= Ro'im Rachok =

Israeli military training program for autistic people

Ro'im Rachok (רואים רחוק) is a program designed to train young autistic adults in professions by the Israel Defense Forces. Qualified young adults, who want to volunteer for service in the IDF or integrate into the job market, are taught professions for which they have a comparative advantage.

Military service is mandatory in Israel for almost all citizens, but teenagers on the autism spectrum (and some with disabilities) are exempt.

The first graduates of the program learned to analyze aerial and satellite photographs in cooperation with Unit 9900. Later the program expanded and currently it trains for professions like Software QA, Information sorting Electro-optics and Electronics. The soldiers serve in more than 10 units in the Israeli Intelligence Community, Israeli Air Force and more. In 2016 the program had roughly 50 individuals.

The program is operated in cooperation with Beyond the Horizon and Ono Academic College.

== History ==
Ro'im Rachok was founded in 2013 by two Mossad veterans who realized that certain individuals on the autism spectrum could be unusually skilled at spending long hours analyzing aerial reconnaissance photographs and picking out tiny details. In addition to its military benefits, there are social benefits to the program. This poses a barrier to advancement in their lives as military service is a significant step in Israeli society for young men, both symbolically as well as professionally.
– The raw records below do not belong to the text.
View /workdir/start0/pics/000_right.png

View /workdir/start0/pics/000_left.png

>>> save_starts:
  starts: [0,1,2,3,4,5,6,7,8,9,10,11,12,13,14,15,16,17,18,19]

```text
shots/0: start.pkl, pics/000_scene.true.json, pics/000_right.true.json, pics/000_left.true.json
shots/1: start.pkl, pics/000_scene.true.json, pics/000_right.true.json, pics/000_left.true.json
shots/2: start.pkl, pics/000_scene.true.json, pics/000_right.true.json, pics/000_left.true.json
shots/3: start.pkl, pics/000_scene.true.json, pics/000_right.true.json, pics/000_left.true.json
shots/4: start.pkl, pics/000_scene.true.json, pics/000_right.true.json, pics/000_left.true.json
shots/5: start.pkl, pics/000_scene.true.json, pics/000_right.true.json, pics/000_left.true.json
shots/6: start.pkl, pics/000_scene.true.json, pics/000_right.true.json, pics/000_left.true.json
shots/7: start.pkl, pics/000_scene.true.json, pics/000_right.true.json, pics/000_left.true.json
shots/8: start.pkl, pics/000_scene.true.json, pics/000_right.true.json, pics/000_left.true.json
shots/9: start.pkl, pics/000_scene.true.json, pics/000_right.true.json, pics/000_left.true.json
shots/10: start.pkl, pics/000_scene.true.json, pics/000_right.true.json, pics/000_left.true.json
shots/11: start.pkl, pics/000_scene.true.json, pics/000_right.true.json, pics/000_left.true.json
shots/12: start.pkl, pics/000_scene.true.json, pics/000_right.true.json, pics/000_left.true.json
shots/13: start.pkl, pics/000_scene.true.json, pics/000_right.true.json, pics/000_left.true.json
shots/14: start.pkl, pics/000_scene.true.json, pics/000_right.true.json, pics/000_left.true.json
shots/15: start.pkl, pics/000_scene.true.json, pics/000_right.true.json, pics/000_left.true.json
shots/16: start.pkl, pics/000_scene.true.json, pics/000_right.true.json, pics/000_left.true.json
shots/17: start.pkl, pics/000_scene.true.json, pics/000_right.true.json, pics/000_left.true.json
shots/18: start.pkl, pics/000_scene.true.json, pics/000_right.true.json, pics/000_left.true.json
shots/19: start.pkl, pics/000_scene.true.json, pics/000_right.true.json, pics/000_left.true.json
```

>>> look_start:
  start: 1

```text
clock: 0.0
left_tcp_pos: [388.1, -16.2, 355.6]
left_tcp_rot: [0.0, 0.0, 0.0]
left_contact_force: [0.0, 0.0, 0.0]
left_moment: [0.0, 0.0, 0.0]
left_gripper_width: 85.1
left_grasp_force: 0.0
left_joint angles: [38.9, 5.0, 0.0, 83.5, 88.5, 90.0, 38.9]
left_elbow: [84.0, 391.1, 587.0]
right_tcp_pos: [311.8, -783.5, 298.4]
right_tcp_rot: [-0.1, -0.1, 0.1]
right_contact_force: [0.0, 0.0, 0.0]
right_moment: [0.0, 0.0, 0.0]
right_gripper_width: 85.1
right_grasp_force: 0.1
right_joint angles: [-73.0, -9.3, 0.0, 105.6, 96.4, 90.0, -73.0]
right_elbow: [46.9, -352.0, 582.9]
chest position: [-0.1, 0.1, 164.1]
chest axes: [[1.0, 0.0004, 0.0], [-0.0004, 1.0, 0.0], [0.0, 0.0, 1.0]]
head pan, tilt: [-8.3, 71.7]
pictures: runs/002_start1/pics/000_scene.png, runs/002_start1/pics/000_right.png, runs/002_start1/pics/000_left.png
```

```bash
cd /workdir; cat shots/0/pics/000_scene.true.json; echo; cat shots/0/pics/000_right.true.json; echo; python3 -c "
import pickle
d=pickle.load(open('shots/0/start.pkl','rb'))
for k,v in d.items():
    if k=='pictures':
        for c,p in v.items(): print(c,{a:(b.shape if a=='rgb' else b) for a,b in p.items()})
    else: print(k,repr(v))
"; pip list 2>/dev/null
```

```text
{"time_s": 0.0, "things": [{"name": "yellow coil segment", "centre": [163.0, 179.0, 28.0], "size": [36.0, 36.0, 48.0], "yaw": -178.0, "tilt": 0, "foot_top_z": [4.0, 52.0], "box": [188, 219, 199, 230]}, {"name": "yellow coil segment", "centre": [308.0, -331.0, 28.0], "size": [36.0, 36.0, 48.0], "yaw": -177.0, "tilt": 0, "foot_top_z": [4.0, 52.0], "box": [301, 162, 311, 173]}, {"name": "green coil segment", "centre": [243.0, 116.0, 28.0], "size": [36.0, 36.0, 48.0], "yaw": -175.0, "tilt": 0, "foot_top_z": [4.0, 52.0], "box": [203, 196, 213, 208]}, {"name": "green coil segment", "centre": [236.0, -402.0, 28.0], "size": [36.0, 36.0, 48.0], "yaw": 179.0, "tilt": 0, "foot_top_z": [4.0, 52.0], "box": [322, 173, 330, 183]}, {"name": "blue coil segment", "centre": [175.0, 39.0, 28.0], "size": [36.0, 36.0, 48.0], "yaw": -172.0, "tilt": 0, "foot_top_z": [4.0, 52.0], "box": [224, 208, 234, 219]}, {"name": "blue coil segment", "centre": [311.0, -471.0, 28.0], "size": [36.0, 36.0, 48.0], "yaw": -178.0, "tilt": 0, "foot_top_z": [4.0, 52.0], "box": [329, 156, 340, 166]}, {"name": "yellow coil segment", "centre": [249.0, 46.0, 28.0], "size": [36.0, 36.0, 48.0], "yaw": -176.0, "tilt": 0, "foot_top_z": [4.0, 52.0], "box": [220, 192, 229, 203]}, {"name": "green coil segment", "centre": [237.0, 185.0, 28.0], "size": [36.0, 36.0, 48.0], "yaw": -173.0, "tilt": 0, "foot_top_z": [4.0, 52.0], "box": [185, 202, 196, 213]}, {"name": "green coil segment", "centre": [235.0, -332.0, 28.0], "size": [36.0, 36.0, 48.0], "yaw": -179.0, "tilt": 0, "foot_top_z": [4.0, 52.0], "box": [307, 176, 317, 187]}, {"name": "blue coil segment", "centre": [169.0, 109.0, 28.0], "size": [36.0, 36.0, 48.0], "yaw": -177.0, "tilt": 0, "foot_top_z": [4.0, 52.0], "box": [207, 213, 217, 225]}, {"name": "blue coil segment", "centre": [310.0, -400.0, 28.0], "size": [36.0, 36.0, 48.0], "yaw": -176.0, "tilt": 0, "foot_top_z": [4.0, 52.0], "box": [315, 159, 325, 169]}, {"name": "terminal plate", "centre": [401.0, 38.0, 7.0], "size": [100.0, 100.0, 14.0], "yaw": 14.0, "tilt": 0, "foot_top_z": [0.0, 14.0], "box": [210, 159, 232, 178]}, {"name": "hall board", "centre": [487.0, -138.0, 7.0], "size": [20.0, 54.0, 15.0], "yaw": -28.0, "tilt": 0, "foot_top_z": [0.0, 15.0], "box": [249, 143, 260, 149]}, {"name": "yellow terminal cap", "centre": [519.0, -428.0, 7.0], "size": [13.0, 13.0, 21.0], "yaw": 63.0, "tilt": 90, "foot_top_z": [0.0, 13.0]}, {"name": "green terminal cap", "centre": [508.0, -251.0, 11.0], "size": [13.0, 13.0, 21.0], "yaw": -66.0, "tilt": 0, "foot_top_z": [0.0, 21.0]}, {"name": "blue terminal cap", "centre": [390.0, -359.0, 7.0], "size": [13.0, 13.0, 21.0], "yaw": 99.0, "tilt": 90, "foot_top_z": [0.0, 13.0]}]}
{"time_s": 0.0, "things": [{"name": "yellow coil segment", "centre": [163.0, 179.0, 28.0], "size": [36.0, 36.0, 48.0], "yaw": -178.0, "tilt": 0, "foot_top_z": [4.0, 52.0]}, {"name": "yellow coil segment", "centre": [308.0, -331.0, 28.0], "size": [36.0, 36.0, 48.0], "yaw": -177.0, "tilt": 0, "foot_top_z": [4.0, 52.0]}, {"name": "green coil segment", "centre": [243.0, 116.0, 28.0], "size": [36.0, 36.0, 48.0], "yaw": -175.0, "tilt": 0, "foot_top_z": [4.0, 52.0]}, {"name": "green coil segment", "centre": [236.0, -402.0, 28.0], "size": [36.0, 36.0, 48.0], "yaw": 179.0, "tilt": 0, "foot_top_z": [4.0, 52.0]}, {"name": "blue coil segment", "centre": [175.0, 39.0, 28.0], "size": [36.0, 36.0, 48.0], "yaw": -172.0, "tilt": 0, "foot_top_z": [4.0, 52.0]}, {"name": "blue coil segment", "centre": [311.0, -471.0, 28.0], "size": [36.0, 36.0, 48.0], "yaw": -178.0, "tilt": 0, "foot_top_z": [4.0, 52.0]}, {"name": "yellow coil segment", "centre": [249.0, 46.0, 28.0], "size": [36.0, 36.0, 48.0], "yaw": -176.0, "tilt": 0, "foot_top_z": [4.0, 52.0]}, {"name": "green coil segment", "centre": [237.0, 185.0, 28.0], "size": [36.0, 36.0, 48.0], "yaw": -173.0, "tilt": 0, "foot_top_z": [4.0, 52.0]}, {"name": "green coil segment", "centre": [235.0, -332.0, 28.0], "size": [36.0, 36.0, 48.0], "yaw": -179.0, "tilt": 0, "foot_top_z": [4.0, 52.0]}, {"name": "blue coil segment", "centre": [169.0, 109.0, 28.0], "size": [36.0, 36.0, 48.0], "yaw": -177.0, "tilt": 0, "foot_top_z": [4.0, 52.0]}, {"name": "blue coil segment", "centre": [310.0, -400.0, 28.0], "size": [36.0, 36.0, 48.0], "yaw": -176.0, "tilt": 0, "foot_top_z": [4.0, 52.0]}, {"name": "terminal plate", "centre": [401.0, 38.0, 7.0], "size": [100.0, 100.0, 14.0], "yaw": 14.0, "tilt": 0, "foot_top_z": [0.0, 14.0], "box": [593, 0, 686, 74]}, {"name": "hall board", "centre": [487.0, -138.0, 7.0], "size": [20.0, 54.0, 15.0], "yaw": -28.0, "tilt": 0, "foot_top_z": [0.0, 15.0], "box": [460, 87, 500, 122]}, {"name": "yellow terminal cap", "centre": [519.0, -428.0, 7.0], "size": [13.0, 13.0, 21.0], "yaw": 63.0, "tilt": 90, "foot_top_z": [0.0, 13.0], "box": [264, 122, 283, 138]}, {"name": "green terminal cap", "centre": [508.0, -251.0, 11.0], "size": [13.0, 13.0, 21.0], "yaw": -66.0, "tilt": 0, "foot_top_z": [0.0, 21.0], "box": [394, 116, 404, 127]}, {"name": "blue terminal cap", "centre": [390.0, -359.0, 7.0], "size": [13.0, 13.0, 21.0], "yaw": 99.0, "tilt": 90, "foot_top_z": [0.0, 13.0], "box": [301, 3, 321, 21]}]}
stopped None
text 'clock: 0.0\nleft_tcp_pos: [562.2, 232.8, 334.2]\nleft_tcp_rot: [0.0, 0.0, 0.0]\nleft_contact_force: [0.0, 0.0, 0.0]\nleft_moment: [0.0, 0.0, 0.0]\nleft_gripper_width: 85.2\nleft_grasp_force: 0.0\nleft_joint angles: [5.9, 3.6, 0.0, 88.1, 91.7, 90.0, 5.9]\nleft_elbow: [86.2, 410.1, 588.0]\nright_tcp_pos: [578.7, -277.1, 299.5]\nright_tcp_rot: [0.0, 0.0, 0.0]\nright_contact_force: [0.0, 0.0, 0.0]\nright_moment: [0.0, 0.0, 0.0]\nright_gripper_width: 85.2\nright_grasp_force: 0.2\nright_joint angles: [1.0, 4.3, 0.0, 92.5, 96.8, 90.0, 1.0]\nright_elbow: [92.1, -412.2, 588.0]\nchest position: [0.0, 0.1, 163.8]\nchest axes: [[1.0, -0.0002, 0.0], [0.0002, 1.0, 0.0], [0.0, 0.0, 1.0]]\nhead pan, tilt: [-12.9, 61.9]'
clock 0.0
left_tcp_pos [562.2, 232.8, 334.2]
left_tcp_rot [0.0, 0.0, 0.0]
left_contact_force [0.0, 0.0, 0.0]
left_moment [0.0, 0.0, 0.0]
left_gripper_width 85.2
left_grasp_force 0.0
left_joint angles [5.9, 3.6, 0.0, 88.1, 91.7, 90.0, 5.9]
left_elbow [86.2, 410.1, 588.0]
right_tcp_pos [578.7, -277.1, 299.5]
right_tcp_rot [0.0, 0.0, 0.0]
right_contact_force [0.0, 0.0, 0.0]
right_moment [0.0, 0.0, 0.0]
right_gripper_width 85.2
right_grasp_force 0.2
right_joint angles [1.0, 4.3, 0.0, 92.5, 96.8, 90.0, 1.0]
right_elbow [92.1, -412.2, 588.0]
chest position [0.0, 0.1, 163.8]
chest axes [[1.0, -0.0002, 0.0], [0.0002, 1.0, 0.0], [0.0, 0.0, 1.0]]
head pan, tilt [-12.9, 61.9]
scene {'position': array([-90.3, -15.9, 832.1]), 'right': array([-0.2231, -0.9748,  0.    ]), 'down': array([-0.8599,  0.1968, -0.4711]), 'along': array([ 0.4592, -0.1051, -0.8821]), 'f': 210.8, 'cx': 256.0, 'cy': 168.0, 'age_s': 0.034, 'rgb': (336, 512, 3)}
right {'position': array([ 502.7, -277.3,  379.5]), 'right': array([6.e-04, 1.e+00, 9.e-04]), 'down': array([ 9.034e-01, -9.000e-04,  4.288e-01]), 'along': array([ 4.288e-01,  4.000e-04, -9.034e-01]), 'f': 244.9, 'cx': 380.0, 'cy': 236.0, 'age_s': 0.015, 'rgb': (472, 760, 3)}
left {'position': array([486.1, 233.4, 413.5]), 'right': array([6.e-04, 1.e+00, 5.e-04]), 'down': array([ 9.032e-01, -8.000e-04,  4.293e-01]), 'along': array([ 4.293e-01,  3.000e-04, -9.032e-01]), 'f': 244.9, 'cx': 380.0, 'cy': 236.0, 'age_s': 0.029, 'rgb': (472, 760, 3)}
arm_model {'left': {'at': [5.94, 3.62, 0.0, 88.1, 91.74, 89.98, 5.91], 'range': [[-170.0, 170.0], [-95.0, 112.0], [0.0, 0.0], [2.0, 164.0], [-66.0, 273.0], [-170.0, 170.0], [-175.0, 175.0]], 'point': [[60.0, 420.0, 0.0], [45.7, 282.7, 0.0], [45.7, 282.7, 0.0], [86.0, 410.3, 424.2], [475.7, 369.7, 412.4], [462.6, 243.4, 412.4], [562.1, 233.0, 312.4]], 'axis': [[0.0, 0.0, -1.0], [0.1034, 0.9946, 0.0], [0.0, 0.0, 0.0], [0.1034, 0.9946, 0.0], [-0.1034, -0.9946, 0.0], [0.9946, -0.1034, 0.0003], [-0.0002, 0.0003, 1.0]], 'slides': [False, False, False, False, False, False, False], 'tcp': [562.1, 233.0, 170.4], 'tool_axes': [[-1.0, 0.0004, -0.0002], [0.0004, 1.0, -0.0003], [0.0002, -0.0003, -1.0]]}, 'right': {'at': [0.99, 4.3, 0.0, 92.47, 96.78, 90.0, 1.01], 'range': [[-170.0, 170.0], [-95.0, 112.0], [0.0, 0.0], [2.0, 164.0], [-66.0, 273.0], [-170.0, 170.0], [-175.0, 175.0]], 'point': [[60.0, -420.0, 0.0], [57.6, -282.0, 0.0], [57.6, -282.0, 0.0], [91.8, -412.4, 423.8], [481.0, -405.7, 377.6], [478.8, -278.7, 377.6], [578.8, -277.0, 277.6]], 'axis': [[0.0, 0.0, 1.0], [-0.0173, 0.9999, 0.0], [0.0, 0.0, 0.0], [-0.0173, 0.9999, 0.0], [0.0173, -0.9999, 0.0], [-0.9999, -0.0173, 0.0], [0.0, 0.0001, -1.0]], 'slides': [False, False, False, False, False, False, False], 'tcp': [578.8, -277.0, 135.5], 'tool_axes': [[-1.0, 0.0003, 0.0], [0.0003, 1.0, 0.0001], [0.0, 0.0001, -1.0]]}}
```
Now, the military increasingly looks at autistic individuals with low support needs as potentially useful. Rather than forcing individuals to remain enlisted for the standard three years, Ro'im Rachok gives individuals the option to enlist in one-year increments once their three-month training is complete. When enlisted, the soldiers are accompanied by a therapist as well as a psychologist for their own benefit as well as to accommodate for some social barriers their commanders and colleagues may encounter.

The program also helps to prepare young autistic adults for their futures with training on how to deal with challenging situations related to their civilian life such as public transportation. The program also helps to prepare people for future careers in technological fields and careers. Ro'im Rachok aims to utilize skills people on the autism spectrum exhibit, as well as end stigma surrounding autism.